Жители бежали, но не только и не обязательно из поселка. Бежали в себя. Кто-то кончал жизнь самоубийством, не видя в ее продолжении ни малейшего смысла, кто-то написался ежедневно вусмерть, дабы хоть так отогнать мысли о бродящих и днем и ночью перед домом восставших мертвецах. Иные от затворничества и перенапряжения, и конечно, водки, сходили с ума, иногда их забирала скорая, бегавших с каким-то оружием, чаще лопатой или топором по улицам, и грозящимся всем встречным смертью. Подростки уже сплачивались в стаи, и бродя минимум по дюжине человек, вооруженные ножами и кастетами, к вечеру так же напивались пивом и горланили тюремные песни. Милиция их не трогала, подростки чувствовали это и наглели с каждым днем. Впрочем, нельзя не признать за ними определенной пользы – такие банды по ночам охотнее милиции и внутренних войск вступали в неравные схватки с зомби. После дневных и вечерних приключений, ночная охота была для них верхом геройства.
Священника они пока не трогали. Возможно, потому, что рядом с ним всегда был милиционер. Эта шпана знала Магомедова и побаивалась его. Скорее всего, именно поэтому Аскера и приставили к отцу Дмитрию. Ведь своих умения Аскер не раз показывал батюшке, особенно ярко в четверг, ближе к вечеру, когда они завершали свой привычный обход и возвращались домой. Тогда на них напало четверо живых мертвецов. И Аскер, не успевший выхватить оружие, все равно справился с ними. И лишь затем методично достреливал поверженных. Заставляя отца Дмитрия вздрагивать при каждом выстреле.
Хотя к последним он уже привык и стерпелся. Стреляли в поселке постоянно, начиная с вторника, когда прибывшие сотрудники ФСБ впервые начали выявлять живых мертвецов – и когда погибла Маринка. Мертвецы не думали сдавать позиции. Война была равной – и в этом состояла кошмарная ее сущность. Ведь мертвые порождали новых мертвых, обращая в свою веру живых, и конца-края тому не виделось.
И еще все ждали прихода Константина. Казалось, и мертвые тоже ожидали. По-своему – в ночь перед его появлением они исчезли с улиц, будто и не было их никогда. Шпана почувствовала некое облегчение и выкатилась во дворы да закоулки, гуляли до позднего вечера, мало обращая внимания на комендантский час. Территория поселка за три дня боев оказалась просто огромной в сравнении с тем, что была прежде – настолько уменьшилось число жителей.

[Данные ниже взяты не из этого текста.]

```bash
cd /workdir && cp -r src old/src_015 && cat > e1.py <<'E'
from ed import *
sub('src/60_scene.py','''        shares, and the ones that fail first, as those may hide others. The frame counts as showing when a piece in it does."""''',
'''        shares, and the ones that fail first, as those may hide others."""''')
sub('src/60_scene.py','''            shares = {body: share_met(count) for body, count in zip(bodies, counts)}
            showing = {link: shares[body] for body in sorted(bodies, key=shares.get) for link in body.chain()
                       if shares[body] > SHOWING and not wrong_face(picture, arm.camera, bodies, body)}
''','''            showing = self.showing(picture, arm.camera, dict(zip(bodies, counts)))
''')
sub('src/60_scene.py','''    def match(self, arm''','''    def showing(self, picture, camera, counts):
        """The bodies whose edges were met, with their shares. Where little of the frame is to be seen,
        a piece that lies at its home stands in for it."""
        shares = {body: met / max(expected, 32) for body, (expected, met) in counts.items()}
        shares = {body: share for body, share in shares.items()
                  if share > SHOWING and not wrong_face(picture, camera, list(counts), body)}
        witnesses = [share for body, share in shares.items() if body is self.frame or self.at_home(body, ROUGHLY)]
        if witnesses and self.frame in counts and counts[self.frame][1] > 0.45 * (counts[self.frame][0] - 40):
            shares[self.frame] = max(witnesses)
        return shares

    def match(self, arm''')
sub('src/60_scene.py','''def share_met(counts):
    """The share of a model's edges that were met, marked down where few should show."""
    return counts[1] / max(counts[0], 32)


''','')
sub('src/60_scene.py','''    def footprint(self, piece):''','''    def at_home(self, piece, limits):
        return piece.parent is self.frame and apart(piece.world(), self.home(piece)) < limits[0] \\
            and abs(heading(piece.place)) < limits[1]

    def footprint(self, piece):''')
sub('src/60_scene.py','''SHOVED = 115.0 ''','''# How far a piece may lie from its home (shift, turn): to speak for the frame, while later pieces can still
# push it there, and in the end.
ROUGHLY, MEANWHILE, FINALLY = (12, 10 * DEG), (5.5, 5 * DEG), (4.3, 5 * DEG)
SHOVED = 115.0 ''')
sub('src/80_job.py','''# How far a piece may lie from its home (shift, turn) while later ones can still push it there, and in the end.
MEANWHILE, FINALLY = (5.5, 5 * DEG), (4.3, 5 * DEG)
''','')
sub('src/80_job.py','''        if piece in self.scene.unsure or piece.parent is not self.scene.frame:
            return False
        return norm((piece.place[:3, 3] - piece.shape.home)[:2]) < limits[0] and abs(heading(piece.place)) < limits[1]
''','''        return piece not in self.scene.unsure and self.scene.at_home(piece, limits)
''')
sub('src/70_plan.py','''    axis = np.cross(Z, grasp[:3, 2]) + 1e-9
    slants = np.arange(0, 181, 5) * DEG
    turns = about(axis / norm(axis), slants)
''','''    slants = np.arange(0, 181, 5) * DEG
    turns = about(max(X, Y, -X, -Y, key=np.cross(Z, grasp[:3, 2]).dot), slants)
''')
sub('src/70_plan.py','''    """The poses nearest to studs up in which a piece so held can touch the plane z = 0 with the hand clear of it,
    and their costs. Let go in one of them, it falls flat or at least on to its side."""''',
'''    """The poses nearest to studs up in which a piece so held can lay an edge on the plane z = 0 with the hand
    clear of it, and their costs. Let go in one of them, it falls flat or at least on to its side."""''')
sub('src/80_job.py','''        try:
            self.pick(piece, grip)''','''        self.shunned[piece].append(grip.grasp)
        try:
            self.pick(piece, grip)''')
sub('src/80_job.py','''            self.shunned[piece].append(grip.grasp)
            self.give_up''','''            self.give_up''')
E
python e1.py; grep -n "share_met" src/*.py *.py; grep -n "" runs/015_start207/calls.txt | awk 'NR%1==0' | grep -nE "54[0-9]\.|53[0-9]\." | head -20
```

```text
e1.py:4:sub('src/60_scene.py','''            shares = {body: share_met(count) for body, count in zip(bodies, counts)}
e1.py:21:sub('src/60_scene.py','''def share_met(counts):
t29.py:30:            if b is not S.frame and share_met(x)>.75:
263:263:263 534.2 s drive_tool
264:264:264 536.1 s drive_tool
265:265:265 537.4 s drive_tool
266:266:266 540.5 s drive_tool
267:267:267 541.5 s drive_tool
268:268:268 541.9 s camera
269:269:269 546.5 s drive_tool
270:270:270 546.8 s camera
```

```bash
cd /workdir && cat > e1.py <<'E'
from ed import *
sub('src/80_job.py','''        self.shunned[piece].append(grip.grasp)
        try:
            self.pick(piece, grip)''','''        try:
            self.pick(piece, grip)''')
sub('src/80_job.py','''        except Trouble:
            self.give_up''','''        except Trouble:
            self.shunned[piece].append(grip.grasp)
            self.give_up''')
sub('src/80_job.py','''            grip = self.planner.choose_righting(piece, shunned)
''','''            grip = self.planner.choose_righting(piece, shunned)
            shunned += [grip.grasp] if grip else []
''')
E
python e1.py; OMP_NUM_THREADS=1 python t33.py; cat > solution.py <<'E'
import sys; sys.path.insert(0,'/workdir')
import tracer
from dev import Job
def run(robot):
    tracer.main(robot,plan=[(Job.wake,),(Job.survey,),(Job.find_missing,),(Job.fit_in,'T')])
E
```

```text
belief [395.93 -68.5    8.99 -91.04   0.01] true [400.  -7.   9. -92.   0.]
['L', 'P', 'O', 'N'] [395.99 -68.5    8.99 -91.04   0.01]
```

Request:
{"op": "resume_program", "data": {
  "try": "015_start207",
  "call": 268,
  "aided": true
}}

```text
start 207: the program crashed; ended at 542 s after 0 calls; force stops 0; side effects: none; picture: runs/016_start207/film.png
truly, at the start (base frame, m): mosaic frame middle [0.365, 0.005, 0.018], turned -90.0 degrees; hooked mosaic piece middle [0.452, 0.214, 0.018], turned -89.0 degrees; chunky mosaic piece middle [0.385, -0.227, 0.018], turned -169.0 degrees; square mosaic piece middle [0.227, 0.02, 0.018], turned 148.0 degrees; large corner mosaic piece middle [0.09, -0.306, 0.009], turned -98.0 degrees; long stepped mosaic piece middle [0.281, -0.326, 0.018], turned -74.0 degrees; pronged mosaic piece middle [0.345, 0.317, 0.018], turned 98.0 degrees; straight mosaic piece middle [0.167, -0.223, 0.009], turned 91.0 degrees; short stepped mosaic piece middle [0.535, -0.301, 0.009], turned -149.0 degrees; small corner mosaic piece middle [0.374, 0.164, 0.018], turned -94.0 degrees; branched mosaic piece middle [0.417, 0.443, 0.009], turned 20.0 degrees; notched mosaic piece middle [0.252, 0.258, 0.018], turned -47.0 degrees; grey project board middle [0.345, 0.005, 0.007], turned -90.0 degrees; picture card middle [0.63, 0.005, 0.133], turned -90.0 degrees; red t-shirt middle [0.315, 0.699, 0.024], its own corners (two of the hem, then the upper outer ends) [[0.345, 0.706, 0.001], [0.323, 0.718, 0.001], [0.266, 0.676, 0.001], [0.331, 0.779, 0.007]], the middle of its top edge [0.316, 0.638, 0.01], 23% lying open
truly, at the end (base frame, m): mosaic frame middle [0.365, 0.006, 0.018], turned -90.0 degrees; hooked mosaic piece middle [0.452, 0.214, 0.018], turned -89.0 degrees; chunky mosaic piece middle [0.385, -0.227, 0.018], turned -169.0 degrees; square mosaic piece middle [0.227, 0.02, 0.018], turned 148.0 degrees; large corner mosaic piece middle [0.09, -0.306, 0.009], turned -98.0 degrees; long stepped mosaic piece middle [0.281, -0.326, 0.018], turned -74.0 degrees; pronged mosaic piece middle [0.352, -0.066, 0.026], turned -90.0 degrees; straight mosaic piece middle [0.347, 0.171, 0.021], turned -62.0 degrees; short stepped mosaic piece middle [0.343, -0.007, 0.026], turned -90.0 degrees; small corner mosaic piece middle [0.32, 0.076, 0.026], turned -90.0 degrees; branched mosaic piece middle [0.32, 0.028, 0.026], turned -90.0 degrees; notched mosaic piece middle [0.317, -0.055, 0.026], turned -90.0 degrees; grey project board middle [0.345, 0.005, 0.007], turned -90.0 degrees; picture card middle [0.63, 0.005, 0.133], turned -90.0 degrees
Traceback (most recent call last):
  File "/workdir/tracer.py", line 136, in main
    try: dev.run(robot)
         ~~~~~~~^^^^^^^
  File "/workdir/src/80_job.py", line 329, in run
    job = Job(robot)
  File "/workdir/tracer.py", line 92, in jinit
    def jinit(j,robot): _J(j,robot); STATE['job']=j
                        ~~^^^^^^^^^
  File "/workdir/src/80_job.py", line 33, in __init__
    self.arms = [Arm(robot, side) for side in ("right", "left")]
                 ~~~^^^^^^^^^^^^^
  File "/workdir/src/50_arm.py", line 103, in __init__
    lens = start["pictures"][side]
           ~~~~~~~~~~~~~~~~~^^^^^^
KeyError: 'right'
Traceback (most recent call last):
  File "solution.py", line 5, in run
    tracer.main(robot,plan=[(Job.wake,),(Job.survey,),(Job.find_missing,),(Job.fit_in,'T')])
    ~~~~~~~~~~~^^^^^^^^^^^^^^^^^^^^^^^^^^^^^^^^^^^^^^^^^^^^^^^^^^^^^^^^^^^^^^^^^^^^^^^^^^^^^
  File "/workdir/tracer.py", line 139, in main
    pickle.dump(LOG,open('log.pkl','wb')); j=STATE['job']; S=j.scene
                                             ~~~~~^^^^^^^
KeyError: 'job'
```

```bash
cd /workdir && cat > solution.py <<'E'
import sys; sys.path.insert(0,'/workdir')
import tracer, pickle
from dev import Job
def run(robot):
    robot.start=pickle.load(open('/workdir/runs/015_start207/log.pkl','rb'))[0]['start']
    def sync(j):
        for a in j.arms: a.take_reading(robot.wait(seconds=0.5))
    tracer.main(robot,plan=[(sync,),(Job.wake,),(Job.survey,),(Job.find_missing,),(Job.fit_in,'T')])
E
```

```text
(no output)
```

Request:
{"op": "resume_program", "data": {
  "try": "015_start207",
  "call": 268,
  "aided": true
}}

Многие из тех, кто решил остаться, меняли место проживания – поближе к милиции и расквартированной роте внутренних войск. В пятницу обещали подкрепление солдатами. Настроение повысилось, потому и шпана гуляла, а народ тихонько праздновал будущее освобождение, сидя по углам, стараясь не высовываться на крики, вопли, истошные визги, ругань и неизменную пальбу, – звуки, ставшие своеобразным атрибутом ночи.